The Fate of Kobboltozo.

From: Kobboltozo: A Sequel to the Last of the Huggermuggers (1869)
Author: Christopher Pearse Cranch
Published: Lee and Shepard 1869 Boston

CHAPTER FOURTEEN.

THE FATE OF KOBBOLTOZO.

  AND now you must hear the strangest part of my narrative,” said the carpenter.

  “It relates to Kobboltozo. As I drew near our island, the wind took me to a part of it where I had never been, and I was obliged to moor my little bark under some steep rocks. There I found one of those caves, of which our island seems to be so full, and far in its deepest recesses I saw—what remains of Kobboltozo.’’

  “Is he dead, then?” they asked.

  “No—on the contrary he is living in a state of the most perfect contentment with himself and every thing else. He has found at last, he thinks, the giant’s shell-fish. And a wonderful shell-fish indeed it must be—though its effects are rather different from what might be expected. Kobboltozo lives in that dim cave, and does nothing but eat oysters and smile at his reflection in the water, and strut up and down like a peacock—for he imagines that he is growing larger and handsomer every day. But the wonderful part of it is that, really, instead of getting hold of the genuine article, he feeds on something possessing just the opposite quality. He is in reality growing rapidly smaller and more disproportioned, instead of larger and shapelier. His head remains its original size, while his legs seem to be dwindling to mere spider’s legs!

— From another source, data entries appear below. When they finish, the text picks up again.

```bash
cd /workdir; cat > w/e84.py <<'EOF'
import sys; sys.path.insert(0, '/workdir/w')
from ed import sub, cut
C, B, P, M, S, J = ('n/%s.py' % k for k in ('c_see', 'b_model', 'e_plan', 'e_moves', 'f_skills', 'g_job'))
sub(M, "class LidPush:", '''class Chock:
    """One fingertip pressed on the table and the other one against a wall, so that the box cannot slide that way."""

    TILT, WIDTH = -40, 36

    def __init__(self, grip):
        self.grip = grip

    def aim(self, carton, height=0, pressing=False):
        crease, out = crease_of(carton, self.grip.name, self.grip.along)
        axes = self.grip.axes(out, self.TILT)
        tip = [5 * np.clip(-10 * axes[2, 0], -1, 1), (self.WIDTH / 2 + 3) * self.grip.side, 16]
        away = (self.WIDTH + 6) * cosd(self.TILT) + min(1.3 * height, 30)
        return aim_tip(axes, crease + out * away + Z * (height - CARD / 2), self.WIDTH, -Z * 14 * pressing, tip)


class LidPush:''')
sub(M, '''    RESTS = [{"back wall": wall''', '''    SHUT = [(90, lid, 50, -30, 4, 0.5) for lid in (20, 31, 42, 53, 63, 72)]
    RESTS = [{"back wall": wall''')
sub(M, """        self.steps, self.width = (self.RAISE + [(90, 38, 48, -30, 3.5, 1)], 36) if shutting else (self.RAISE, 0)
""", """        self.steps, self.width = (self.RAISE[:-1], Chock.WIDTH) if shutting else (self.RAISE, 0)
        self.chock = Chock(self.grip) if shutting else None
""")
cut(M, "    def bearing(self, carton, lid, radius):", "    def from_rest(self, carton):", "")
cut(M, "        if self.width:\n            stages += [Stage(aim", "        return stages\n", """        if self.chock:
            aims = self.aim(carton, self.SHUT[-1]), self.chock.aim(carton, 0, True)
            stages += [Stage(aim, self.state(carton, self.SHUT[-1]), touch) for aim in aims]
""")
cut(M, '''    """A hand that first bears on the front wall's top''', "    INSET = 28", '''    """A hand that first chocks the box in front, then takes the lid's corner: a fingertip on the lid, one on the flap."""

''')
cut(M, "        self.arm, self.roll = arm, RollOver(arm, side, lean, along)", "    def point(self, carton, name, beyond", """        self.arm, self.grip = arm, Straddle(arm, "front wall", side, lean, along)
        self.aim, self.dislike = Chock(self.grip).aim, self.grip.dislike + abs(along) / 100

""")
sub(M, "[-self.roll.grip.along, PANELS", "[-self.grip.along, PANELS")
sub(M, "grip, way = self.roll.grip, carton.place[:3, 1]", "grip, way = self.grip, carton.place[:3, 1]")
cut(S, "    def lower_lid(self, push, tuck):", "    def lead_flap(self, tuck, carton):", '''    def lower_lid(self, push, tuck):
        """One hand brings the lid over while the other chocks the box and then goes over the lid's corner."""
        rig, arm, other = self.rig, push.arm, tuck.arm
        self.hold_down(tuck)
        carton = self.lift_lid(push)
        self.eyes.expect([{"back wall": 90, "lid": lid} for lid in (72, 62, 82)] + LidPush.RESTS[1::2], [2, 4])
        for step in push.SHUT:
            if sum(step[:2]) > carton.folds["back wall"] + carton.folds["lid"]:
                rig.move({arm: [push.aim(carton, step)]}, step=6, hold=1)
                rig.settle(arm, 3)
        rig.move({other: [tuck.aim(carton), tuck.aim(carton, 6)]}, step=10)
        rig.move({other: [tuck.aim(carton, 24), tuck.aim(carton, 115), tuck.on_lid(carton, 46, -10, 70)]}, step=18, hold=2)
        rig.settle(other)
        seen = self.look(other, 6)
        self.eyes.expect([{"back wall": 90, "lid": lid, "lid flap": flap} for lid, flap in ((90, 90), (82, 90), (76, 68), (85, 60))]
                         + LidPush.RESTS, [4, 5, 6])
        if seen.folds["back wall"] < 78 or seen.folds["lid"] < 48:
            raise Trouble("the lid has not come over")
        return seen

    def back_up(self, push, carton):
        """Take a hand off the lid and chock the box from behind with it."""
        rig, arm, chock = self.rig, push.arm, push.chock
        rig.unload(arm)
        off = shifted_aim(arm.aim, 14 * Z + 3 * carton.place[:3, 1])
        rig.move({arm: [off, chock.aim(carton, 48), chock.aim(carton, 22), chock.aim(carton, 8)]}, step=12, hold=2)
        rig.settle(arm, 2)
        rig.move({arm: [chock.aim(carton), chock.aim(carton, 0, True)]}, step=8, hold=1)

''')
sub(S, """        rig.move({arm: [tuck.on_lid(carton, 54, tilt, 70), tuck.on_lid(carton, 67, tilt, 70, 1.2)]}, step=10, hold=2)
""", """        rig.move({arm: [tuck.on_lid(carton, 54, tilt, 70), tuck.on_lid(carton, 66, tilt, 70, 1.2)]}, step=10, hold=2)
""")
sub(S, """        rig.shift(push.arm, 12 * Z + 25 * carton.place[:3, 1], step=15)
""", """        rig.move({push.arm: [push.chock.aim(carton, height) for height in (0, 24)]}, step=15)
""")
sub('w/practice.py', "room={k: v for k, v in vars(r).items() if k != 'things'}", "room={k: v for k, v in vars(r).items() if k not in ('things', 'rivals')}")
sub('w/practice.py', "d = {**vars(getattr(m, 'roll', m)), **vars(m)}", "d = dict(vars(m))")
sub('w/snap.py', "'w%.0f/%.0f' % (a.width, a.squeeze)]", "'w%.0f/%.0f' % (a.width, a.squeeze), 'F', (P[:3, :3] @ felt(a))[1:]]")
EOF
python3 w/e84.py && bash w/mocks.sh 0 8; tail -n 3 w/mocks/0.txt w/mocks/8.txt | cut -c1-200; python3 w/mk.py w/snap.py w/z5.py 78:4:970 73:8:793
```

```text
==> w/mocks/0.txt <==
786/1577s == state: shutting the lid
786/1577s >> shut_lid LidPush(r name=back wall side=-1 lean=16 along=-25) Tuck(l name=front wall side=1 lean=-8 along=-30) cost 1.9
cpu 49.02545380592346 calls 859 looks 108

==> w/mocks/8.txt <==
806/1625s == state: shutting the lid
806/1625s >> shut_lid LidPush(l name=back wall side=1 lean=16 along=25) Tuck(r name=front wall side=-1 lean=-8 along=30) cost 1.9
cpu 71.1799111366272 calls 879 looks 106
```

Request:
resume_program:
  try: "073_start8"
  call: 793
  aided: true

  “And what do you think he was doing when I first discovered him? He was standing on a huge pyramid of empty oyster shells, in the attitude of some mighty sultan, with the whole world beneath him as his obedient slave, and soliloquizing in this way:—

  ‘Having risen to these magnificent heights of power, I shall grow to still greater. This island shall be subject to our will. But this island shall be no more than our footstool; our power shall extend to other lands—a world of serfs shall do us reverence. We shall’—

  “Here,” said Hammawhaxo, “his majesty, the cobbler, discovered me, and recognized his old comrade.

  ‘Hah!’ he cried, ‘this low—born slave, this son of the hammer and saw! we knew him once, methinks —he, shall be our grand vizier, our minister of state, for the fellow has been serviceable to me. Approach, carpenter, and receive the honor we intend for thee!’

  “‘Come, old Kobb,’ said I, ‘leave these ridiculous airs—you are no more a king than I am. Come down from that pile of oyster shells, and take your hat and come with me. Leave this dark cavern, where you have no companions but bats, water—rats, and seabirds, and let’s go back to our village.’

  “‘Your village, not mine,’ said Kobboltozo, “no miserable dwarfs for me—let them perish— let them waste away with fevers— let them kill one another—let them lose themselves in caves and holes of the earth. What care I! We will invoke the gnomes or the mermen, and they will bring us a ship—we will invade other countries, and bring back their nobles and their fair women captives, and found a new government here’—

  “He was going on in this strain, when I again interrupted him, by proposing that he should come with me; that I had a vessel all ready.

  “He shook his head and smiled, and looked at me with majestic contempt. ‘Some day,’ he said, ‘we shall come, and you will recognize us as your giant king—for the present, it pleases our sovereign will to remain here!’

  “Finding it useless to reason with him, I was obliged to abandon him to his fate.

  “So there the infatuated fellow remains, eating his oysters, and dwindling away to a mere insect. In a year from this time, I calculate that he will be just about the size of a pin’s head.”